Designing a structure that could scale without fragmenting
The structure grouped functionality by purpose rather than implementation. Active infrastructure workflows were separated from organizational and administrative concerns, allowing users to quickly orient themselves based on the type of work they were doing rather than the underlying systems involved.
This separation reduced cognitive load in two important ways. First, it clarified what CoreWeave offered at a glance: users could see the major categories of capability without needing deep infrastructure knowledge. Second, it created predictable places for new features to live, so growth no longer required rethinking the entire navigation each time something shipped.
By anchoring the hierarchy to durable user intent instead of transient system details, the console could absorb new personas, infrastructure types, and product areas without fragmenting the experience or forcing users to relearn where things belonged.


Scaling design execution through shared patterns
As additional designers joined and began working across different product areas in parallel, early designs surfaced predictable inconsistencies - not due to lack of skill, but because the product previously lacked a shared interaction language. Similar actions were being designed with different patterns, levels of interruption, and permission behavior, creating the risk that the console would fragment at the workflow level.
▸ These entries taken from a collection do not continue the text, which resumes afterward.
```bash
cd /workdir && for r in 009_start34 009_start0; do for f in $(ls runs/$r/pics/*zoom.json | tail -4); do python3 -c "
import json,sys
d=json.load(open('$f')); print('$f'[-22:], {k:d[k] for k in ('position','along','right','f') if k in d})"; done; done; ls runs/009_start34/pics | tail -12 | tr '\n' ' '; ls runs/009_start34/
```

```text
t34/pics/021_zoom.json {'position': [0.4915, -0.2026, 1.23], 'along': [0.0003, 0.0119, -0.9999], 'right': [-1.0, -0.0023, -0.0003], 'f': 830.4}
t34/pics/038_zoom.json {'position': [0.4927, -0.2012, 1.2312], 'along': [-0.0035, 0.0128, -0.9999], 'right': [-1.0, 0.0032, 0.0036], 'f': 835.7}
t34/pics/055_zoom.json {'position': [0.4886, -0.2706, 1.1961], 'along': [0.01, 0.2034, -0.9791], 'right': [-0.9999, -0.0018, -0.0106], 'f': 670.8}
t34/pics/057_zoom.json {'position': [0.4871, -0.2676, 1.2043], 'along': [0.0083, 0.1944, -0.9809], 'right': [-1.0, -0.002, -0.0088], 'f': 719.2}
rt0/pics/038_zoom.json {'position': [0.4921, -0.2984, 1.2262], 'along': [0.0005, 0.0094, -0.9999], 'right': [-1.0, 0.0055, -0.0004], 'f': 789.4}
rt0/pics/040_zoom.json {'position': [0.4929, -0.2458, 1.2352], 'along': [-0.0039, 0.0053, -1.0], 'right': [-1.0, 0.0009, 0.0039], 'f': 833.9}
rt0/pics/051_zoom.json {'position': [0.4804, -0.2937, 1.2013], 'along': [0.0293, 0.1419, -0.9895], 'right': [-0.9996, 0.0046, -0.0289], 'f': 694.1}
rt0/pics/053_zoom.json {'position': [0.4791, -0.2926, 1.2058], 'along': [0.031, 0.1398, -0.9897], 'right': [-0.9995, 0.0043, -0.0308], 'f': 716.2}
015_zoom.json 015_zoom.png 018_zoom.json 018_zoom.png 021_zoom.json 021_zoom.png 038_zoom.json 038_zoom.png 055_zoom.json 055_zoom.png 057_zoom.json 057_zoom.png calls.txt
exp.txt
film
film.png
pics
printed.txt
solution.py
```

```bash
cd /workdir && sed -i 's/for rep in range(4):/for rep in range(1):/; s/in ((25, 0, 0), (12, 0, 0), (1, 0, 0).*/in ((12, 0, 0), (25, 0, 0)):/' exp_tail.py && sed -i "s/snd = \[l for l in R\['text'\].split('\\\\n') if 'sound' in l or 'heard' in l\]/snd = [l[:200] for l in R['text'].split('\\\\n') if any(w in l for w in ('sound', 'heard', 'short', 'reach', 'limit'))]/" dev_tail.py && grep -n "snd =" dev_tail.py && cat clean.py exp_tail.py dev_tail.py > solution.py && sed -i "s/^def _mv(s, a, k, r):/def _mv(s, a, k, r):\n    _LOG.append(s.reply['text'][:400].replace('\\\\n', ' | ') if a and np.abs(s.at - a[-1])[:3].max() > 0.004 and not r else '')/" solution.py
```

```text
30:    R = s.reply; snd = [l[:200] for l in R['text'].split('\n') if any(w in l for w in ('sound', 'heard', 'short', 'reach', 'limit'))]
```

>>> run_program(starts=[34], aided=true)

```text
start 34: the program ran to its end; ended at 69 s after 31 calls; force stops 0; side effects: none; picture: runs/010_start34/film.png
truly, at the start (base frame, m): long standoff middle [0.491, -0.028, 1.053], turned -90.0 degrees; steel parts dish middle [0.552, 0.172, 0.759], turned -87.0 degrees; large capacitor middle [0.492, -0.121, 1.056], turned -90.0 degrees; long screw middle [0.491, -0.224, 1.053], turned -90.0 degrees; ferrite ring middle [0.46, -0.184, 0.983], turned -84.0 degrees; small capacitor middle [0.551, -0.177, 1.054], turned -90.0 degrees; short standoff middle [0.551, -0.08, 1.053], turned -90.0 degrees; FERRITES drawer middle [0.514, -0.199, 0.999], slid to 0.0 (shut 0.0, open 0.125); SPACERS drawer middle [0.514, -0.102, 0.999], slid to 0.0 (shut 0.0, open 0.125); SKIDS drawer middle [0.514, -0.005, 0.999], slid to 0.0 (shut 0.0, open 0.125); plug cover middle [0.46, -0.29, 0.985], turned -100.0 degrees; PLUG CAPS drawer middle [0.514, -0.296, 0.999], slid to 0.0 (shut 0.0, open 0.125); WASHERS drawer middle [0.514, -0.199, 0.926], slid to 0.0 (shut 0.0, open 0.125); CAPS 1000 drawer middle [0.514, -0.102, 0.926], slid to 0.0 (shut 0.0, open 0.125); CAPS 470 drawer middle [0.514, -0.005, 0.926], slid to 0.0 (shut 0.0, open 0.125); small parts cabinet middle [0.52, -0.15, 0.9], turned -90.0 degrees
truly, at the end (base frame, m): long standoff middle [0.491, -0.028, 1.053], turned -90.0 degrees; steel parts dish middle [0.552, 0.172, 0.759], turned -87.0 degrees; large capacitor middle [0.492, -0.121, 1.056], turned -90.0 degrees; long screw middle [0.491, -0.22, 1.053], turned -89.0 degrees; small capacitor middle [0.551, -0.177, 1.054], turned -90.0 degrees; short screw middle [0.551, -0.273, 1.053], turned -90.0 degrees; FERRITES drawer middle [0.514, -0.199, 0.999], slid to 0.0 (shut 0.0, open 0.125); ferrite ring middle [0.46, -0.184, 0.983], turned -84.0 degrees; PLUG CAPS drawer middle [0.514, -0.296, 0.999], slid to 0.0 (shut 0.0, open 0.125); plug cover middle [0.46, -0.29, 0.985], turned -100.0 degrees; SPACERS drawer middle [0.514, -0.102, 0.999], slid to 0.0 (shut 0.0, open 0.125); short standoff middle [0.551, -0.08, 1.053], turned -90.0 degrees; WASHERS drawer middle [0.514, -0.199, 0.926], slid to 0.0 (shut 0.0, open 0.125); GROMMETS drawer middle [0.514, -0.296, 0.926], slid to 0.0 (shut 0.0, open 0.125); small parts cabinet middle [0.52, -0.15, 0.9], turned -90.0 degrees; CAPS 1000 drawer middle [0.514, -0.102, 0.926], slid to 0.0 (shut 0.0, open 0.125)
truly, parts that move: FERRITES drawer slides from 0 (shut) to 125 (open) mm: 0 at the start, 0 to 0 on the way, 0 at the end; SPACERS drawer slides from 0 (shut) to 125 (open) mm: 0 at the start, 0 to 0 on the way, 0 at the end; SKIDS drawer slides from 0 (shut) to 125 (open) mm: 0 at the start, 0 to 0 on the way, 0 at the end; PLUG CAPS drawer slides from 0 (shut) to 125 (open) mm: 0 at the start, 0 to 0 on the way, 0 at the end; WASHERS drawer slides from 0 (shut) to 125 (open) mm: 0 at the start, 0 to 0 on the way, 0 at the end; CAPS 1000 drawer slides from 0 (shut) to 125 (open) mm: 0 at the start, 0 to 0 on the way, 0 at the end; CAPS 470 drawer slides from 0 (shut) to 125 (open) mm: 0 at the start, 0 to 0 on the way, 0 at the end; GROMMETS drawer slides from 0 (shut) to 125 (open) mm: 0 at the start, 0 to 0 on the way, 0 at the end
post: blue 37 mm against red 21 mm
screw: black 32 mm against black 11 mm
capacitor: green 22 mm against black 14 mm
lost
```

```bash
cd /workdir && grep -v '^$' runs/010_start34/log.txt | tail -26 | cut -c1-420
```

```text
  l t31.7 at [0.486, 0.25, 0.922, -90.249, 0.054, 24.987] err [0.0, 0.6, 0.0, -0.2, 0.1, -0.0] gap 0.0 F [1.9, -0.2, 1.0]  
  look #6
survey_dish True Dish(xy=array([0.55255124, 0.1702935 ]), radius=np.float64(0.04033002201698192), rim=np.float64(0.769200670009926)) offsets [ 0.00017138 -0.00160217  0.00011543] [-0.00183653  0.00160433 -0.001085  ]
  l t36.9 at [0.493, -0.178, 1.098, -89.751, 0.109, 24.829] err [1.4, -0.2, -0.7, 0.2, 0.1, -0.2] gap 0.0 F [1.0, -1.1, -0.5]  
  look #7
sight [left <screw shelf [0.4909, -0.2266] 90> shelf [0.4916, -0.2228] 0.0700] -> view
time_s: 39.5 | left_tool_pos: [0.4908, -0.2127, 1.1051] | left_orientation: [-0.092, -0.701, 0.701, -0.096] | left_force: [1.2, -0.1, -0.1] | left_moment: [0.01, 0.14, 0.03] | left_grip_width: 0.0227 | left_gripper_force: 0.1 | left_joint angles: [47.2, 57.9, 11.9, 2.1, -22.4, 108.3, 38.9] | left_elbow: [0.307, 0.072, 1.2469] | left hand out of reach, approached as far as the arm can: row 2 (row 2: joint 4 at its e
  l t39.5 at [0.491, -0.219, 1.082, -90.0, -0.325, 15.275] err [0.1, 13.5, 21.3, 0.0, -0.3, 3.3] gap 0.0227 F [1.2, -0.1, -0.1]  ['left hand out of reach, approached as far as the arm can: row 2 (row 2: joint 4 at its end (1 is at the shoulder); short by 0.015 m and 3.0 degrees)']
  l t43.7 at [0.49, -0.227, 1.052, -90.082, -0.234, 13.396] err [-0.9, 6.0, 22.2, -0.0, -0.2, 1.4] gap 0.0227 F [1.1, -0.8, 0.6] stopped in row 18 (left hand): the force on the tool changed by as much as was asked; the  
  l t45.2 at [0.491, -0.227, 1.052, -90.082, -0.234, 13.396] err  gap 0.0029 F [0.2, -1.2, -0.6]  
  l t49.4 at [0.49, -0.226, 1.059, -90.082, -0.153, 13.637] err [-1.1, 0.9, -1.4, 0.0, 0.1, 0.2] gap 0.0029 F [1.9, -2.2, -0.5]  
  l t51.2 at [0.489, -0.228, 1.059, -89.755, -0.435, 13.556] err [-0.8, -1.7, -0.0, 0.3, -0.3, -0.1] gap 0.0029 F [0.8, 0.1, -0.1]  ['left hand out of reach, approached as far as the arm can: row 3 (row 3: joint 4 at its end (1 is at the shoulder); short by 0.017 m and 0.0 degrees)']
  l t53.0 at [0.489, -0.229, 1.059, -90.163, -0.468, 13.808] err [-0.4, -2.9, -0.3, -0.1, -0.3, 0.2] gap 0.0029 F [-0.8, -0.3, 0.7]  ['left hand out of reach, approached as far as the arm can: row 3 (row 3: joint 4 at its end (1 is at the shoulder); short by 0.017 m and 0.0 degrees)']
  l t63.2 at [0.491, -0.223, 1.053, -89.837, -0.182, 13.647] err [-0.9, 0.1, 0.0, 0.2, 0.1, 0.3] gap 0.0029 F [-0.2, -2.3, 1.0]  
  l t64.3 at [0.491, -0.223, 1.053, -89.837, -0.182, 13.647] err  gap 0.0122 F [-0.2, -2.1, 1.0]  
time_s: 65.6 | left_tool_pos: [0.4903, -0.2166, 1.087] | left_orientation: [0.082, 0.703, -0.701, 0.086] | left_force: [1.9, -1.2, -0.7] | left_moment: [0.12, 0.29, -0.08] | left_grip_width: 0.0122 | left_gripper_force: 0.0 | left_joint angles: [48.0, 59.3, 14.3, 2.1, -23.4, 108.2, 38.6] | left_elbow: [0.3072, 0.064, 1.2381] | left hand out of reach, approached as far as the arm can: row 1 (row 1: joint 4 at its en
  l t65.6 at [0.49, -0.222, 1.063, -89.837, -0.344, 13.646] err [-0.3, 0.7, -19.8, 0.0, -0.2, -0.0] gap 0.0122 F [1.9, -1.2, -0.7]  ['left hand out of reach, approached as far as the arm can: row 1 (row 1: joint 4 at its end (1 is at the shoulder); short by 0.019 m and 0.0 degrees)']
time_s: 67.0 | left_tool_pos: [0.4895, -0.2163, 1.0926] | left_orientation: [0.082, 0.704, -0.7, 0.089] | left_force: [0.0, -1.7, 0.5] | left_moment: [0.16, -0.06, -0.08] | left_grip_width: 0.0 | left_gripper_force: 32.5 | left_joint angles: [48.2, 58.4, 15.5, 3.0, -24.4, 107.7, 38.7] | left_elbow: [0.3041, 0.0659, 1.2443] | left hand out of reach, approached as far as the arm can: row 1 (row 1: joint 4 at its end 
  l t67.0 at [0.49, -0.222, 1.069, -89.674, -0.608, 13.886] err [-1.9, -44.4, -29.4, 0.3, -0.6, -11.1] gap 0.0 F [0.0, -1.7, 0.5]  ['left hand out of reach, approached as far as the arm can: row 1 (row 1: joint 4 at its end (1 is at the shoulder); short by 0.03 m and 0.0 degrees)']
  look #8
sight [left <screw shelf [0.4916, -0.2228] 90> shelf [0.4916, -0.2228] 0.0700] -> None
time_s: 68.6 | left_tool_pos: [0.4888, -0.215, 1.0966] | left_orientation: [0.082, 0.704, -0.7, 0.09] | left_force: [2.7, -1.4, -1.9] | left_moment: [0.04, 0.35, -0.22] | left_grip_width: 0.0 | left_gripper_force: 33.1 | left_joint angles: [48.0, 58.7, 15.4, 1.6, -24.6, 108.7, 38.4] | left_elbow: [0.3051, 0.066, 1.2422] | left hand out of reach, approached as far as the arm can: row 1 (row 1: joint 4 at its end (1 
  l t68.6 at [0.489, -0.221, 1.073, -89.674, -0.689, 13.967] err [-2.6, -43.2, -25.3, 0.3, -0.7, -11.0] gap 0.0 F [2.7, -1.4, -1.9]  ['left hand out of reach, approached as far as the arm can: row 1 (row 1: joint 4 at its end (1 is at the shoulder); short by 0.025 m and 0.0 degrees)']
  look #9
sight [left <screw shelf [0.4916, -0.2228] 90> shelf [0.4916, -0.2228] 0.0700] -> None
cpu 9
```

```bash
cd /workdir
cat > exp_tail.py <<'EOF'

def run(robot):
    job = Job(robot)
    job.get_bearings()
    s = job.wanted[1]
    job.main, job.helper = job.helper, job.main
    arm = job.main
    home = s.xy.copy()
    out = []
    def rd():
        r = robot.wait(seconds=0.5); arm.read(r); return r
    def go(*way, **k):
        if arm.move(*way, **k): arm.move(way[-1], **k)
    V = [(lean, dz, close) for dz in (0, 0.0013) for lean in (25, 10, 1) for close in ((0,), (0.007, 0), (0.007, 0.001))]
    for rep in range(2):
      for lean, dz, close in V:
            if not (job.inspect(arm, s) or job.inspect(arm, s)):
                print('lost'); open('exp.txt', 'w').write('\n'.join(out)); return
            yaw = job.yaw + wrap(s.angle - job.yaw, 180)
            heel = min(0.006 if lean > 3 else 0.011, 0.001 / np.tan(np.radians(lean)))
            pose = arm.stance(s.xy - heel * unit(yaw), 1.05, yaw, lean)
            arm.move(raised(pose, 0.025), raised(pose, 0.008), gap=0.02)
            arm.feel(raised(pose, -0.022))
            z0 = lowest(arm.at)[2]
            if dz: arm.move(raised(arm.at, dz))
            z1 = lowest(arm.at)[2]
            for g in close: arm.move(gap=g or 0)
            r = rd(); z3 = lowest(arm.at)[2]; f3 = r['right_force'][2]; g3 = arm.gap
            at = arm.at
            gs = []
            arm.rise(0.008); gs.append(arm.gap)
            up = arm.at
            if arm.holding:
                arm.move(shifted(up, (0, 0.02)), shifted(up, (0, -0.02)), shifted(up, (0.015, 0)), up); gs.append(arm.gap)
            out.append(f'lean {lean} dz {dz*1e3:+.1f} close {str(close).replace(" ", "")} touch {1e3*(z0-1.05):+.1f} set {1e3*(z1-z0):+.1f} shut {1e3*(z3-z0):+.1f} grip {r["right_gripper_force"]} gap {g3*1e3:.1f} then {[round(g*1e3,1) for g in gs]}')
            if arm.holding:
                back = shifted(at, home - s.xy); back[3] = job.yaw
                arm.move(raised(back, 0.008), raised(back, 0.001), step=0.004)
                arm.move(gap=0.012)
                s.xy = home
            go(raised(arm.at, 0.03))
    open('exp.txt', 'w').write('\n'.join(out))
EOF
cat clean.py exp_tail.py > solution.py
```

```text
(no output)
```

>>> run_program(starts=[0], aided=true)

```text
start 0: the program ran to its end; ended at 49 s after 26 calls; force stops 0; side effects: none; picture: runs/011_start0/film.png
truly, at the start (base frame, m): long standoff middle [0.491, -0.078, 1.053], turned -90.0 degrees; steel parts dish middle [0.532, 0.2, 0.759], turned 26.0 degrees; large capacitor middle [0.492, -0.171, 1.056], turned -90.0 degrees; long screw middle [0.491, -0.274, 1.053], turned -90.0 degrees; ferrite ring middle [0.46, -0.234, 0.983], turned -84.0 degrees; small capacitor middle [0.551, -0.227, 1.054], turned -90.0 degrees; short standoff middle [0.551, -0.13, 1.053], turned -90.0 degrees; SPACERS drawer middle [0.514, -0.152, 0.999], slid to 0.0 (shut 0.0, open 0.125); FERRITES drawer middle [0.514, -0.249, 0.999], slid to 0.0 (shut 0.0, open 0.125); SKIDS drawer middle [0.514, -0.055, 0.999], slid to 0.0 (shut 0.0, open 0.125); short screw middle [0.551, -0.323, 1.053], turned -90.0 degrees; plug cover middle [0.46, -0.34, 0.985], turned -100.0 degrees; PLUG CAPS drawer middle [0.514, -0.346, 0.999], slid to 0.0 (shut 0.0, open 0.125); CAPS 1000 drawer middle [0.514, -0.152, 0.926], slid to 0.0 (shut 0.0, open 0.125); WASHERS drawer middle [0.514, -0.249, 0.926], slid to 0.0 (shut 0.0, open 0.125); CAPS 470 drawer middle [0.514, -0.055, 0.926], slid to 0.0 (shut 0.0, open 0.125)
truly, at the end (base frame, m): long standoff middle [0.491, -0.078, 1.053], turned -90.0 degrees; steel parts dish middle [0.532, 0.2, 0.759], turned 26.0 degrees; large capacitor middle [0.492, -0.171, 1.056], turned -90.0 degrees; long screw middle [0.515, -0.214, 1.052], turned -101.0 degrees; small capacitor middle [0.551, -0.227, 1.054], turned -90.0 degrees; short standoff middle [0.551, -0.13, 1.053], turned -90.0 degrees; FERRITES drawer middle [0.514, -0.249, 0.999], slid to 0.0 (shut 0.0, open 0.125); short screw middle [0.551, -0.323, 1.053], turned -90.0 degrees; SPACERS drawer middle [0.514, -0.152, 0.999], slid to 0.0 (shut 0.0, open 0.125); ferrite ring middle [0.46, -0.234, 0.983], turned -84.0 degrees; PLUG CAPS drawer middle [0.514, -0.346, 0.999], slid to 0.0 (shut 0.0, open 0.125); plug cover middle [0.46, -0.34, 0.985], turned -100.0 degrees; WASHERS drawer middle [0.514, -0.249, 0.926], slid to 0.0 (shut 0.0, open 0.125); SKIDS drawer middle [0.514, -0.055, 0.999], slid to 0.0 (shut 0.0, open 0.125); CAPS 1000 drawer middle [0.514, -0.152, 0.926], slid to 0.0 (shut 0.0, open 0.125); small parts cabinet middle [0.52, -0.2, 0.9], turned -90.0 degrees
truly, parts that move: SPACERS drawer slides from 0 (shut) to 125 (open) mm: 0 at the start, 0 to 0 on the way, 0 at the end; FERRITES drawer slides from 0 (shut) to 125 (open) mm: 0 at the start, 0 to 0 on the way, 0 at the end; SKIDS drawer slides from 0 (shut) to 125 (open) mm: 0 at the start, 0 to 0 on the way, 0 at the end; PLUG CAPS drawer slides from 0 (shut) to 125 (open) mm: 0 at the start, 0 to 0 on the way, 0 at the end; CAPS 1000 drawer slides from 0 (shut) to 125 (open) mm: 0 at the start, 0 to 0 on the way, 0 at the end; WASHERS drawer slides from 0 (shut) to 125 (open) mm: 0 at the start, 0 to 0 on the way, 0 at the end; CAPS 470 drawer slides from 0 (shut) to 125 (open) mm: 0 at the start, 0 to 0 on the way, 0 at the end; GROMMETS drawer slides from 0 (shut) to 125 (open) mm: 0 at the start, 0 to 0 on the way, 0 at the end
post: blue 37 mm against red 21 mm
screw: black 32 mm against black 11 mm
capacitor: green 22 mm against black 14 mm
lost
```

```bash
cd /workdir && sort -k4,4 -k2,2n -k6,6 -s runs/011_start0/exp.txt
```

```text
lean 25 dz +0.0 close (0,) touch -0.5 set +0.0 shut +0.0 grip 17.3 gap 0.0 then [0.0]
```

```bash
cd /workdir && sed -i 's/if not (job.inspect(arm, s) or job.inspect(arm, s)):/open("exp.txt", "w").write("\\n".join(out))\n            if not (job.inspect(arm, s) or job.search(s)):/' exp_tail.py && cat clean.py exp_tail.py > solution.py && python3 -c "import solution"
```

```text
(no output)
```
Rather than correcting individual designs in isolation, I defined shared interaction patterns and decision frameworks that translated the product model into repeatable rules for behavior. These patterns clarified when to use pages versus drawers or modals, how permission-aware states should behave across navigation and actions, and how the system communicates risk, state, and irreversibility. This allowed teams to design independently while producing coherent, predictable workflows.
Outcomes: making the platform legible, trustworthy, and scalable
For users:
- Non-expert users could understand what CoreWeave offered and where different types of work belonged without deep infrastructure knowledge
- Enterprise administrators gained dedicated surfaces for identity, policy, and billing, eliminating misdirected workflows
- Infrastructure engineers retained access to advanced capabilities without implementation-first navigation
For the organization:
- New product areas, personas, and infrastructure types could be added without restructuring navigation or re-litigating hierarchy decisions
- Product, design, and engineering teams could discuss roadmap decisions using a shared product language, shifting conversations from implementation details to intent and tradeoffs
- Design patterns and workflows could be reused confidently across teams without reintroducing inconsistency
By re-architecting the console around a shared product model, this work created the conditions for CoreWeave to scale without accumulating structural debt. The platform was no longer tightly coupled to a single persona or infrastructure abstraction, allowing new capabilities and automation to be introduced without fragmenting the experience. When systems grow faster than understanding, structure becomes the primary lever for trust, scale, and long-term velocity.